The Nashville recording sessions proved to be frustrating. Holly’s desire for a spare, rocking sound was in direct conflict with producer Owen Bradley’s popular “countrypolitan” arrangements. The trio returned home, and contacted Norman Petty, who owned a small recording studio in Clovis, New Mexico. These sessions were better, and a demo version of “That’ll Be The Day” was leaked to Brunswick Records, who released the song after disk jockeys began playing it. For the next twenty months, Buddy Holly and his band, The Crickets, achieved great popularity, with many hit songs and national television appearances. Sadly, Holly was killed in a small plane crash on February 2nd, 1959, a tragedy famously eulogized by songwriter Don McLean as “the day that music died”. Posthumously, he gained great critical acclaim for his work, and was a significant influence on The Beatles and other major artists of the 1960s. Holly is among the first class of inductees to the Rock and Roll Hall Of Fame in 1986.


Charles Hardin Holley, known as Buddy Holly (1936-1959), singer, songwriter, guitar, arranger

Notable Crickets:

Jerry Allison (b. 1939), drums
Joe B. Mauldin (1940-2015), stand-up bass

Brief, Chilling Description of “The Day The Music Died”

The Buddy Holly Story

By modern standards, Buddy Holly’s music is basic. However, he is considered a pioneer in overdubbing vocals (“Words Of Love”) and the use of different instruments (for instance, celeste and knee slapping on “Everyday”) in rock and roll. Most of the songs deal with that most important facet of life for young adults, the game of young love, its triumphs and tragedies.

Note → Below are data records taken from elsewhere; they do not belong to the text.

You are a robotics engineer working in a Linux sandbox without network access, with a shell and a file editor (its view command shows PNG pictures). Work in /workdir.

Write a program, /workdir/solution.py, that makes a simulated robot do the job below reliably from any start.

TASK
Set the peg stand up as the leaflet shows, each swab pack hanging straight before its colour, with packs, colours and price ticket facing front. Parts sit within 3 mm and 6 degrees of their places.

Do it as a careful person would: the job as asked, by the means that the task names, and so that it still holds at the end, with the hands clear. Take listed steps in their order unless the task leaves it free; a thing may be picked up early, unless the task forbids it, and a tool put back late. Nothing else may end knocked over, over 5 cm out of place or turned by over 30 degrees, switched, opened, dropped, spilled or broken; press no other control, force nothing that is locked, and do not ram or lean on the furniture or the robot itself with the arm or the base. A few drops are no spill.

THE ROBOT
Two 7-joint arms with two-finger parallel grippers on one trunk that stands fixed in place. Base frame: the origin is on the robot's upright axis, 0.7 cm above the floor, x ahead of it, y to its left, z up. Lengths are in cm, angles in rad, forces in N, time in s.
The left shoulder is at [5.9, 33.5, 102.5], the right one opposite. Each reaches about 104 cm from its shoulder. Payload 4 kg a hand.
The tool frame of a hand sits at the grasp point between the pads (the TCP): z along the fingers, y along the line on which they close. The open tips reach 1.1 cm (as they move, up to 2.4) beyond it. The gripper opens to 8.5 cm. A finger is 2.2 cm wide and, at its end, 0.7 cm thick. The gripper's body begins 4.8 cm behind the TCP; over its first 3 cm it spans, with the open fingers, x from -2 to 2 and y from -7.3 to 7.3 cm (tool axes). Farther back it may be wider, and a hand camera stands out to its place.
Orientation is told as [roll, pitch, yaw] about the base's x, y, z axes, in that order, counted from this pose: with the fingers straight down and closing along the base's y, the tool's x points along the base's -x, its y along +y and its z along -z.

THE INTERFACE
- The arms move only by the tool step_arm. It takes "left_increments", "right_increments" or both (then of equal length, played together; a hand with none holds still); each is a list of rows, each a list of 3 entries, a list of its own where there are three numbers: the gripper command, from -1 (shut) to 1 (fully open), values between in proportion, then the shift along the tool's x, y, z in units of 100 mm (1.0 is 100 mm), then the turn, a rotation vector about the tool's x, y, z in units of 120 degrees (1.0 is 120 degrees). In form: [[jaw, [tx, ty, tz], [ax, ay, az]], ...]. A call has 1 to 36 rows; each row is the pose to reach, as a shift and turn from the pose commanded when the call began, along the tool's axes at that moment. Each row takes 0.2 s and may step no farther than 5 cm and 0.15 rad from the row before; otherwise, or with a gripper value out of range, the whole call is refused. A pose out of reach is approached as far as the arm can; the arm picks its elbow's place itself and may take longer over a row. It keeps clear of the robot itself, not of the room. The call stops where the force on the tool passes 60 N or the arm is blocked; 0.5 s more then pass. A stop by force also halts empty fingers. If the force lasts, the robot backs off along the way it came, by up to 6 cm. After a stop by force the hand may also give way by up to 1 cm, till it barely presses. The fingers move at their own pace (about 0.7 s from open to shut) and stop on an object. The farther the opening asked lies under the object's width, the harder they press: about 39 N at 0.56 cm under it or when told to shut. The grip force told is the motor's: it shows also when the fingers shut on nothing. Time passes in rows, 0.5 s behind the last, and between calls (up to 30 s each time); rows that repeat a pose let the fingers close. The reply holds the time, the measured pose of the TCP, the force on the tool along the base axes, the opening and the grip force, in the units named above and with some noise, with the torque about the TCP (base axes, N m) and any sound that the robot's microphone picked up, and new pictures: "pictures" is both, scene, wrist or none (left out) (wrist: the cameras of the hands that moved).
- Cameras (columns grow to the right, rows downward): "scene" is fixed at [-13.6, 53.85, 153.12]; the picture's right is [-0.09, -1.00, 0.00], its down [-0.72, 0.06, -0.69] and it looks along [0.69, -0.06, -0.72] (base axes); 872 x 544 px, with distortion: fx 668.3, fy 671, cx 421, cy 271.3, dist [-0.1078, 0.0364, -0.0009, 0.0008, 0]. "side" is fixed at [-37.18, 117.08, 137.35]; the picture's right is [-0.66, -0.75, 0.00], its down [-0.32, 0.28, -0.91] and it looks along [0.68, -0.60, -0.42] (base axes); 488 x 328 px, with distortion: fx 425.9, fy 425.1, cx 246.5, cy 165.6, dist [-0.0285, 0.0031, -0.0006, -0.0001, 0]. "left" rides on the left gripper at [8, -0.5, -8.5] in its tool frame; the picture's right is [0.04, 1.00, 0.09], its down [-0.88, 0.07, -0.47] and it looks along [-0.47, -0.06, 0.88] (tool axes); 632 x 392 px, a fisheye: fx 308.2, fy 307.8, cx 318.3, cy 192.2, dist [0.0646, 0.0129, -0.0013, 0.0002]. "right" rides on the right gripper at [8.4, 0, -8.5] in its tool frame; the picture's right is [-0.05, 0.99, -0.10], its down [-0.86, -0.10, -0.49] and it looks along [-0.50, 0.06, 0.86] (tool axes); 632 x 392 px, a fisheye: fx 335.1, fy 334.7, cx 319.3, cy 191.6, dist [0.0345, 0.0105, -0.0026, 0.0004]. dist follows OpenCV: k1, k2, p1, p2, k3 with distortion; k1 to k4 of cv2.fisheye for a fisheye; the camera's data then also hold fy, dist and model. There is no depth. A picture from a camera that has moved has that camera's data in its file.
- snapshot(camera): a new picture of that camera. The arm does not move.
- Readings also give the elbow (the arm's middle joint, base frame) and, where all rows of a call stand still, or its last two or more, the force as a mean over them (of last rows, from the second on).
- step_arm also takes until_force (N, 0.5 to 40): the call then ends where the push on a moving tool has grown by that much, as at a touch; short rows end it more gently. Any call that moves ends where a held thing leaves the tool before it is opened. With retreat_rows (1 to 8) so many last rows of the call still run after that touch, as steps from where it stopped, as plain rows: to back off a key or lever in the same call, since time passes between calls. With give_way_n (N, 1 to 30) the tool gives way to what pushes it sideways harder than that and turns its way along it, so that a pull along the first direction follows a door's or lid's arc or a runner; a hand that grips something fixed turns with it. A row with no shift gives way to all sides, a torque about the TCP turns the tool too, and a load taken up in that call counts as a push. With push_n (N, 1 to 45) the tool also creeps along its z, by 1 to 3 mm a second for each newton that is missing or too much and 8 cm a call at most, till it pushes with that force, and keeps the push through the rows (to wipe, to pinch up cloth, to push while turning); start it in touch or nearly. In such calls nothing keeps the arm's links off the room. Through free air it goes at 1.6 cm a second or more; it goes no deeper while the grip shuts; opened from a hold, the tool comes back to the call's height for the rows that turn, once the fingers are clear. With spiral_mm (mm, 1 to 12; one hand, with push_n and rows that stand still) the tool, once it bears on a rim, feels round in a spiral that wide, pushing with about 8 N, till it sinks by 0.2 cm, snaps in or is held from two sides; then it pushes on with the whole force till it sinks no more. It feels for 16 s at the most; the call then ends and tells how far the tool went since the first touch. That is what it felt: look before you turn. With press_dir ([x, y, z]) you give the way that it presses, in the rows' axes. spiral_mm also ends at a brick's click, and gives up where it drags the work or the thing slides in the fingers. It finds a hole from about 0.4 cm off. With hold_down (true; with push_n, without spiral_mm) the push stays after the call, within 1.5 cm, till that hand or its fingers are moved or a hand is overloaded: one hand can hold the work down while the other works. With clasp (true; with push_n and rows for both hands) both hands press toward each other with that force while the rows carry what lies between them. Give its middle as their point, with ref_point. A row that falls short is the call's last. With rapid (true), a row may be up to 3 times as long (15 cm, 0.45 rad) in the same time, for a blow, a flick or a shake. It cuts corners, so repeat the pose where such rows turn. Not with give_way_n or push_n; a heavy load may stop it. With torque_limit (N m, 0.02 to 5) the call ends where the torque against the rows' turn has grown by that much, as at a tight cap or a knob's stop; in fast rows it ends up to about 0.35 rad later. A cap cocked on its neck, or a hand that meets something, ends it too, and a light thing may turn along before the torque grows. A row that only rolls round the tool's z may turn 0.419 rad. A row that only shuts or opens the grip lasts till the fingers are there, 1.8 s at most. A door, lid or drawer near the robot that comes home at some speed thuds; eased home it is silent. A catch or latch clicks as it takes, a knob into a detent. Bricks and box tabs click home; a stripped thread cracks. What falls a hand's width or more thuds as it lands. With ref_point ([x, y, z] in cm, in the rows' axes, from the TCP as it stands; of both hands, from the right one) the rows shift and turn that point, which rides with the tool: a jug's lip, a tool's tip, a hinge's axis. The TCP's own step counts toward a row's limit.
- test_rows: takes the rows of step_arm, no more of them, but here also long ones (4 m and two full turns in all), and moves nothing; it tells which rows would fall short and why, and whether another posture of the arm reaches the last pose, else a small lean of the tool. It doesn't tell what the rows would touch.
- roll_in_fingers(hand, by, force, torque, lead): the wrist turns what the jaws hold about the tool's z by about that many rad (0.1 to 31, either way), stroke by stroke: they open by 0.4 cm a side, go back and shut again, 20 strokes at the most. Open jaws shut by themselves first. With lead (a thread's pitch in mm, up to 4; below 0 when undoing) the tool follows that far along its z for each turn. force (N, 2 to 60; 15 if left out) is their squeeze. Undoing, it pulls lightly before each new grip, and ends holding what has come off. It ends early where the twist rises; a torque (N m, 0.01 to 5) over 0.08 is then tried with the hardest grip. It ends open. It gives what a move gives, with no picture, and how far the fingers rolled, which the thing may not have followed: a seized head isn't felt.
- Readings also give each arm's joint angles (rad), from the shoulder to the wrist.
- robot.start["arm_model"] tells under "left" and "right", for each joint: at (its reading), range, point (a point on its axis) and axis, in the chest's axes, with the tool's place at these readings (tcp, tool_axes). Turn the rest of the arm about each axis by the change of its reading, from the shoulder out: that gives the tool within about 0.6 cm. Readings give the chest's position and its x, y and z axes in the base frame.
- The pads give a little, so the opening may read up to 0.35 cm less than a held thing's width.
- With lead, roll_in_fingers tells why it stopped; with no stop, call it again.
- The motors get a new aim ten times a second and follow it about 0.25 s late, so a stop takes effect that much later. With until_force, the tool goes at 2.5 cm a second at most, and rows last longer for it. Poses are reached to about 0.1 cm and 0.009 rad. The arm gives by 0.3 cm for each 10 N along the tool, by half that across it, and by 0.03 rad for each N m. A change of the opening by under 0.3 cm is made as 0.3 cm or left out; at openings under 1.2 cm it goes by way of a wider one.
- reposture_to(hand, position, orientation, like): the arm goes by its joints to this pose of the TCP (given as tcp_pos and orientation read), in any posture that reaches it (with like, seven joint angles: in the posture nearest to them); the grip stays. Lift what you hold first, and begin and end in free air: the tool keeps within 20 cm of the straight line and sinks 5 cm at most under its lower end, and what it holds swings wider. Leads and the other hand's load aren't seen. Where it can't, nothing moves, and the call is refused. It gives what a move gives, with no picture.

I’ll never forget the rainy winter evening when I took my first love Andrea to see The Buddy Holly Story. We were staying at her family home in Mill Valley, and drove to Larkspur to see the show. One of the great and memorable movies of my life. Back in those days, the actors would learn how to sing and play to emulate their subjects. Gary Busey earned a well deserved Oscar for becoming Buddy Holly. A realistic and believable movie, the tragic ending is handled tastefully, but with great impact. Andrea and I silently drove back to her home.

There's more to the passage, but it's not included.